Por la verdad, ¡oh, riquezas ilimitadas de la sabiduría y el conocimiento de Dios! ¡Oh, incomprensible pensamiento de Él! Dios, que aniquila la sabiduría de los sabios (cf. 1 Cor 1,18), parece haber consignado a los enemigos de su Iglesia y a los detractores de la Revelación sobrenatural a ese sentido reprobado (Rom 1,28) y a ese misterio de iniquidad que estaba escrito en la frente de la mujer impúdica de la que habla Juan (Ap 1,5). Porque ¿qué mayor iniquidad hay que la de estos soberbios, que no sólo se apartan de la verdadera religión, sino que con toda clase de argucias, con palabras y escritos llenos de sofismas quieren también engañar a los simples? Que Dios se levante e impida, derrote y aniquile esta licencia desenfrenada para hablar, escribir y difundir tales escritos.

¿Qué más puedo decir ahora? La iniquidad de nuestros enemigos aumenta tanto que, además de la connivencia de libros perniciosos y contrarios a la fe, llegan a convertir en perjuicio de la Religión las sagradas escrituras que nos han sido concedidas desde lo alto para la edificación de la misma Religión.

Vosotros sabéis bien, Venerables Hermanos, que una sociedad vulgarmente llamada bíblica se extiende ahora audazmente por toda la tierra, y que, desafiando las tradiciones de los Santos Padres y en contra del conocido decreto del Concilio de Trento [Ses. 4, De edit. et usu sacrorum librorum], emprende con todas sus fuerzas y con todos los medios a su alcance traducir, o más bien corromper la Santa Biblia, convirtiéndola en la lengua vernácula de todas las naciones. De ello se deriva una razón fundada para temer que, como en algunas traducciones ya conocidas, en otras haya que decir, como consecuencia de una interpretación pervertida, que en lugar del Evangelio de Cristo encontramos el Evangelio del hombre o, peor aún, el Evangelio del diablo [S. Hier. en cap. 1, Epist. ad Galat.].

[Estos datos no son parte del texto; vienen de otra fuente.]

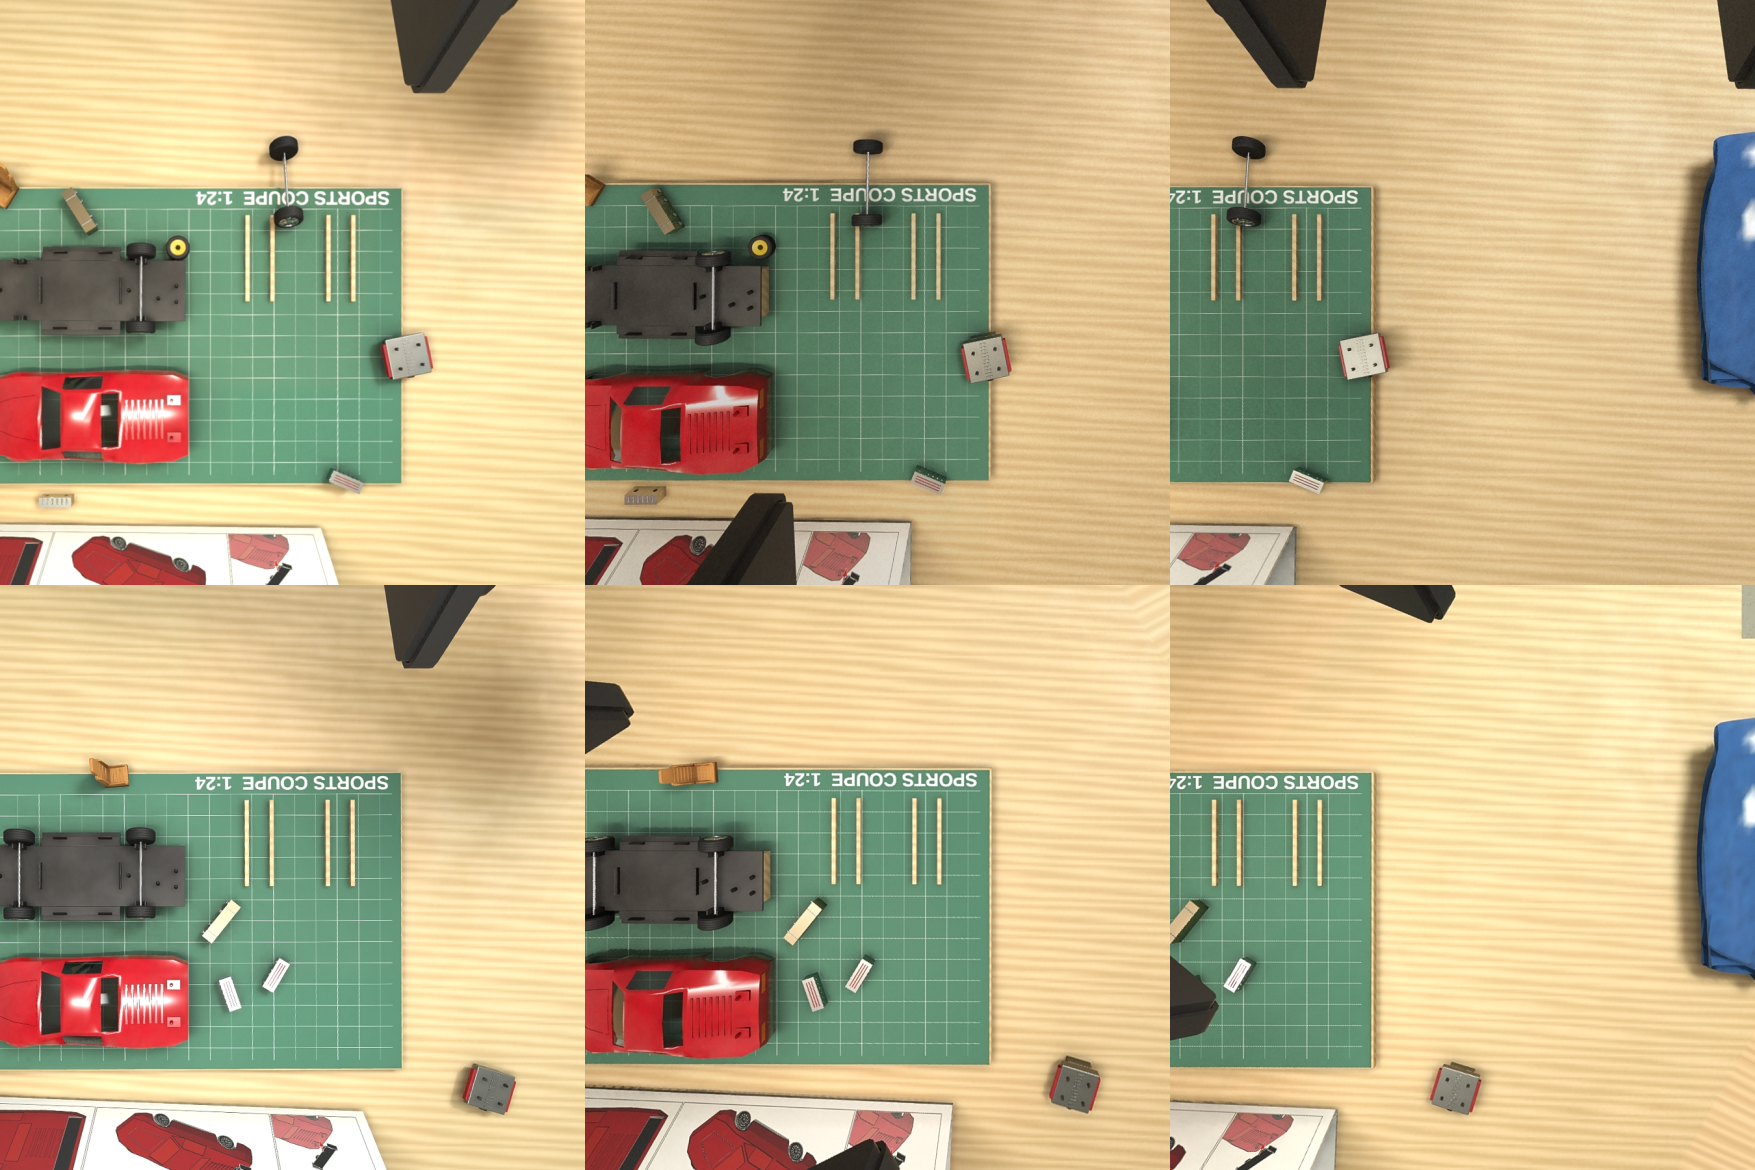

Para conjurar esta plaga, varios de nuestros predecesores publicaron Constituciones, y en tiempos recientes Pío VII, de santa memoria, ha enviado dos proyectos de ley, uno a Ignacio, arzobispo de Gnesna, y otro a Estanislao, arzobispo de Mohilow. En ellos encontramos muchos testimonios, extraídos cuidadosa y sabiamente de las divinas escrituras y de la tradición: nos muestran hasta qué punto esta sutil invención puede dañar la fe y la moral.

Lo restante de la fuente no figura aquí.